O Instituto Mineiro de Agropecuária (IMA) reforça o chamado para que os criadores intensifiquem a imunização contra a raiva em seus rebanhos.
Letal e sem cura, a raiva é uma zoonose, o que significa que pode ser transmitida ao ser humano , e exige vigilância constante.
“As vacinas podem ser adquiridas nas diversas casas agropecuárias de Minas Gerais cadastradas no IMA”, recomenda a coordenadora do Programa Nacional de Controle da Raiva dos Herbívoros (PNCRH) em Minas Gerais, Daniela Lamas.
A vacinação é a forma mais eficaz de prevenção.
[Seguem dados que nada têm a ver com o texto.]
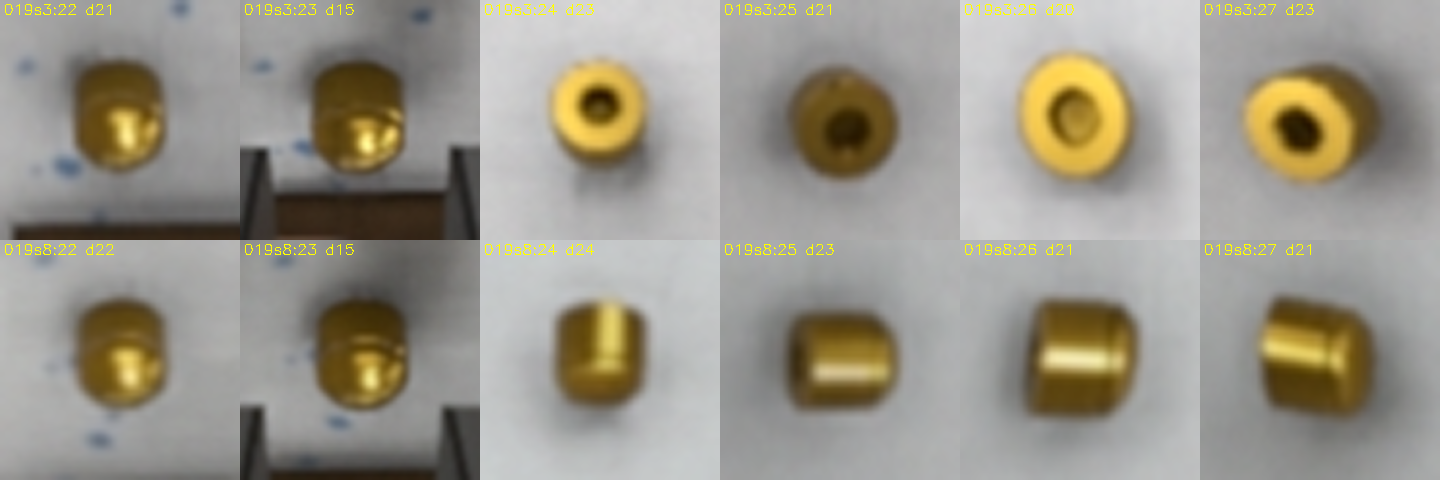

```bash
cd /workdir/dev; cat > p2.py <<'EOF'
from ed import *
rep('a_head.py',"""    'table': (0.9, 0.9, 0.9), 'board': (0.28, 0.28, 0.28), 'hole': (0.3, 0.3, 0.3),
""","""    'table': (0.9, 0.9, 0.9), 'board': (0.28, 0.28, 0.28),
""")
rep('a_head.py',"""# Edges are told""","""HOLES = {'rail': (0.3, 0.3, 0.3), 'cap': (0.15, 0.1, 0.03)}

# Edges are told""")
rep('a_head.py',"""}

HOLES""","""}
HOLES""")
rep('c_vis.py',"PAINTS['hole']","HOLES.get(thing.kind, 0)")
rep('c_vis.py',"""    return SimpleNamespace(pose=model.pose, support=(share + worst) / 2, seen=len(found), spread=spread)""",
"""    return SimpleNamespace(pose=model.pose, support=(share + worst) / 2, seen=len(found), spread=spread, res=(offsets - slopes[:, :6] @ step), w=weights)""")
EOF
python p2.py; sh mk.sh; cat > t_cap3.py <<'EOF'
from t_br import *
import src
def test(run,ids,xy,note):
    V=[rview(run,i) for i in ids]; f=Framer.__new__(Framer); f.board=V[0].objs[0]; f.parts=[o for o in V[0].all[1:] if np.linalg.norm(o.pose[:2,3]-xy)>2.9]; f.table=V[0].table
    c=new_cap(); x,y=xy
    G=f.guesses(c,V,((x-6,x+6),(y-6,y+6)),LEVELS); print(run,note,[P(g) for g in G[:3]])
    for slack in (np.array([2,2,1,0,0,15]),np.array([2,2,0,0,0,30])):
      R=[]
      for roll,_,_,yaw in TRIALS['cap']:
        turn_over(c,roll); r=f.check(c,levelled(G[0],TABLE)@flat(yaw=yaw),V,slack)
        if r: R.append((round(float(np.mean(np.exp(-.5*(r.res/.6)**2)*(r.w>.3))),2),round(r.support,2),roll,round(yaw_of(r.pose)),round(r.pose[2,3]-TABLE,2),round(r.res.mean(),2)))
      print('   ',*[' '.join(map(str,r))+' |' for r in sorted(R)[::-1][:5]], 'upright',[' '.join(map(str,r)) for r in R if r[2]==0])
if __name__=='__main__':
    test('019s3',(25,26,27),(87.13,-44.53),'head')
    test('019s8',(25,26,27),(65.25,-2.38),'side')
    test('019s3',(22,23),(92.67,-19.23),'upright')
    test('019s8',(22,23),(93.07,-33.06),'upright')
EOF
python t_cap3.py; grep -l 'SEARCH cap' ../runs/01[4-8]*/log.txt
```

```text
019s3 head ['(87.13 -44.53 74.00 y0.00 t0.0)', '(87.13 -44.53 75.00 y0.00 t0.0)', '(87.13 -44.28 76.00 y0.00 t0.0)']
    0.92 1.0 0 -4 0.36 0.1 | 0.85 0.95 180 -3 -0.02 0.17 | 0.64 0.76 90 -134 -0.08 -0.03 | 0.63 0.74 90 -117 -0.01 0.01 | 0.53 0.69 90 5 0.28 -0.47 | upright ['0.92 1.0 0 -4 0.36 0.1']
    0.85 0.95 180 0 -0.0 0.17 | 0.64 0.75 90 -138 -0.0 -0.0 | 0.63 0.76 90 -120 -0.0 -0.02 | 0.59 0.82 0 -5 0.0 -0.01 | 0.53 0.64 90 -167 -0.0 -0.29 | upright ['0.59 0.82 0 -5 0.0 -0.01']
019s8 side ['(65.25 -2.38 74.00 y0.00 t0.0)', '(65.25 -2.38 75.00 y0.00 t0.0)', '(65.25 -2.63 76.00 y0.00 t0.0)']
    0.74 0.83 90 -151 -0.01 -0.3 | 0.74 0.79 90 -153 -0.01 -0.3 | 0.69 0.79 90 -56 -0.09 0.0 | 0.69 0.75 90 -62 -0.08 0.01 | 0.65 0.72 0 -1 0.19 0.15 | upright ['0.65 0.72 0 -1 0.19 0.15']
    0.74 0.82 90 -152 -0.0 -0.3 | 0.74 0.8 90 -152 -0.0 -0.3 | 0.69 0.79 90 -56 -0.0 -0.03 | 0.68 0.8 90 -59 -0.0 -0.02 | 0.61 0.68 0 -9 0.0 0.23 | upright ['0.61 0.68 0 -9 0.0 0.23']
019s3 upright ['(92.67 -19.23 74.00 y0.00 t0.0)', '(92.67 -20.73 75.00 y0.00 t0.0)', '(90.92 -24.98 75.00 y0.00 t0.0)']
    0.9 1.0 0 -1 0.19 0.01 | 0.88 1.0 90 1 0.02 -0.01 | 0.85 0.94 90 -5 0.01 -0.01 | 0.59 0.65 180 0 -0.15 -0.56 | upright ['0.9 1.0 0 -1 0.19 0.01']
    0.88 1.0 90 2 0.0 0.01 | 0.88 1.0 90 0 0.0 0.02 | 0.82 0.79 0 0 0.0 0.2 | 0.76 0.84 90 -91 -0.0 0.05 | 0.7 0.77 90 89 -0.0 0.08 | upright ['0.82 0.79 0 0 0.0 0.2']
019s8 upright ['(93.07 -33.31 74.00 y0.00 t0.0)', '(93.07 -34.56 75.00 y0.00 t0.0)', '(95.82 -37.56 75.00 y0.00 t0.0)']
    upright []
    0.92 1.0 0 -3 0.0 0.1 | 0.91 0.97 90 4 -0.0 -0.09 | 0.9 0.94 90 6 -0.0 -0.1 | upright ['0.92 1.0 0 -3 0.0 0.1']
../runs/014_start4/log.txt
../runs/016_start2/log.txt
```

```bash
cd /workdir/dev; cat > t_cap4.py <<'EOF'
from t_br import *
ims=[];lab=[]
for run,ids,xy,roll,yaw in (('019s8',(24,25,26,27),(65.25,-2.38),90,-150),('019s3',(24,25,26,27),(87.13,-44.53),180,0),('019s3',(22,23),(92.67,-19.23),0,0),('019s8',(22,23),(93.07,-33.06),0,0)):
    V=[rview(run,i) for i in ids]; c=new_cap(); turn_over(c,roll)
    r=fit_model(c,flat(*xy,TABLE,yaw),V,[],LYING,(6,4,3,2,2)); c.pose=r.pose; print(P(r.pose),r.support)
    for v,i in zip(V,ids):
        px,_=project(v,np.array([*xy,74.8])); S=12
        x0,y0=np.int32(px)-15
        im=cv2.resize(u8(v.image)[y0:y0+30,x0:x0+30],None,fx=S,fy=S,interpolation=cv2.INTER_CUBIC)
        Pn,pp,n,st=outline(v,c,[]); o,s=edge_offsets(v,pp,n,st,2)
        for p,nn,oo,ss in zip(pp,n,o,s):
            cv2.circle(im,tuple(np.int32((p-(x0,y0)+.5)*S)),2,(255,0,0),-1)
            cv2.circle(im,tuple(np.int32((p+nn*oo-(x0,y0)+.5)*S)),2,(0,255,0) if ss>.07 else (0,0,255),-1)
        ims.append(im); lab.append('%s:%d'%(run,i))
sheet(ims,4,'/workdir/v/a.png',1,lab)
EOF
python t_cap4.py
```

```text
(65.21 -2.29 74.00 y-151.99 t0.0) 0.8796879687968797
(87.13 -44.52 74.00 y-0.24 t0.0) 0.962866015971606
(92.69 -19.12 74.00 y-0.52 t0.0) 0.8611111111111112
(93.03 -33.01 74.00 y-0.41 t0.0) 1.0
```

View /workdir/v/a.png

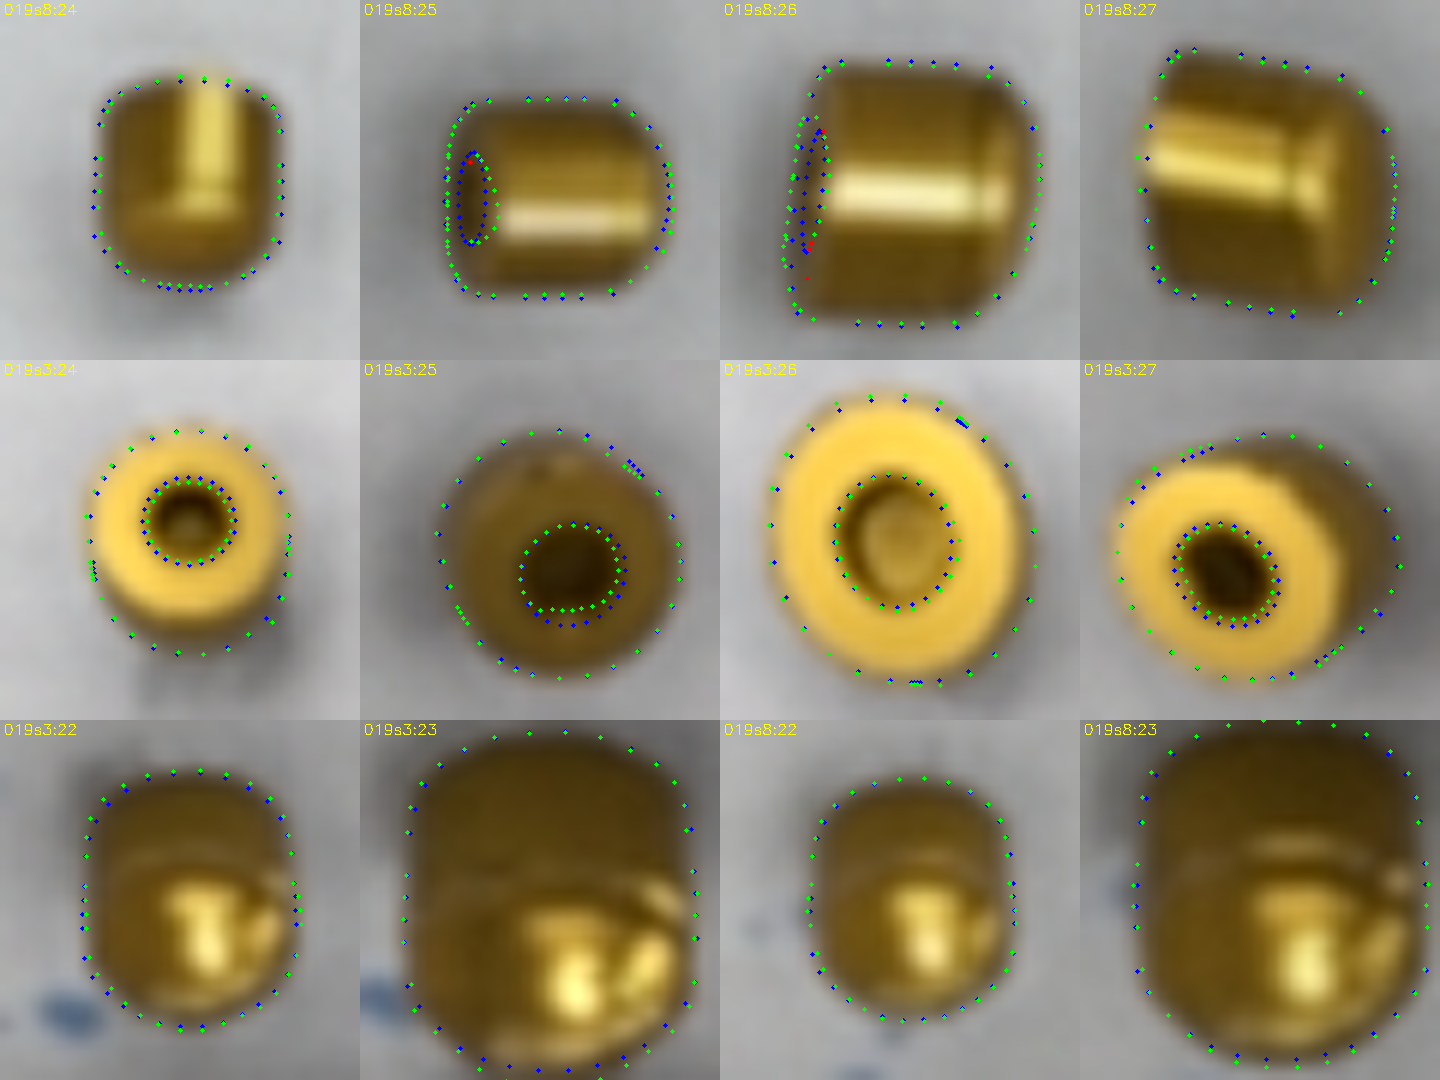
O produtor que perde animais para a doença sofre prejuízos financeiros significativos, além de gerar riscos à saúde pública.
Daniela Lamas também salienta que a vacinação do rebanho deve ser declarada em uma unidade de atendimento do IMA, por meio do preenchimento de formulários específicos, ou de forma virtual, pelo Portal do Produtor .
Essa declaração, de acordo com a coordenadora, é fundamental para que a instituição possa monitorar a cobertura vacinal, identificar áreas de maior vulnerabilidade e direcionar ações de controle com precisão, o que protege o rebanho, a economia e a saúde dos cidadãos na região.
Sintomas
Em caso de suspeita da doença, o produtor deve isolar o animal e comunicar a unidade mais próxima do IMA. A raiva pode se manifestar com sintomas como: dificuldade de engolir parecendo que está engasgando, comportamento apático, salivação excessiva e dificuldade de locomoção.
Medidas de monitoramento e controle
O IMA monitora e desenvolve medidas para prevenir a doença. As ações envolvem controle de morcegos hematófagos, vigilância epidemiológica, orientação técnica a produtores, conscientização da população local e coletas para diagnóstico laboratorial.
No conceito de saúde única, o IMA notifica todos os casos positivos de raiva dos herbívoros para a Secretaria de Estado de Saúde de Minas Gerais (SES-MG) . Além disso, ações em conjunto com outros órgãos de defesa sanitária de outros estados ocorrem, para fortalecer e ampliar as áreas de controle da doença.
Sobre a doença
O principal transmissor da raiva para os herbívoros é o morcego hematófago Desmodus rotundus, que se alimenta de sangue. Para controlar essa população, o IMA realiza ações técnicas de captura, estratégia que interrompe a cadeia de transmissão da doença. O instituto também alerta: ao encontrar morcegos caídos ou voando durante o dia, a orientação é não tocar no animal e informar imediatamente o órgão.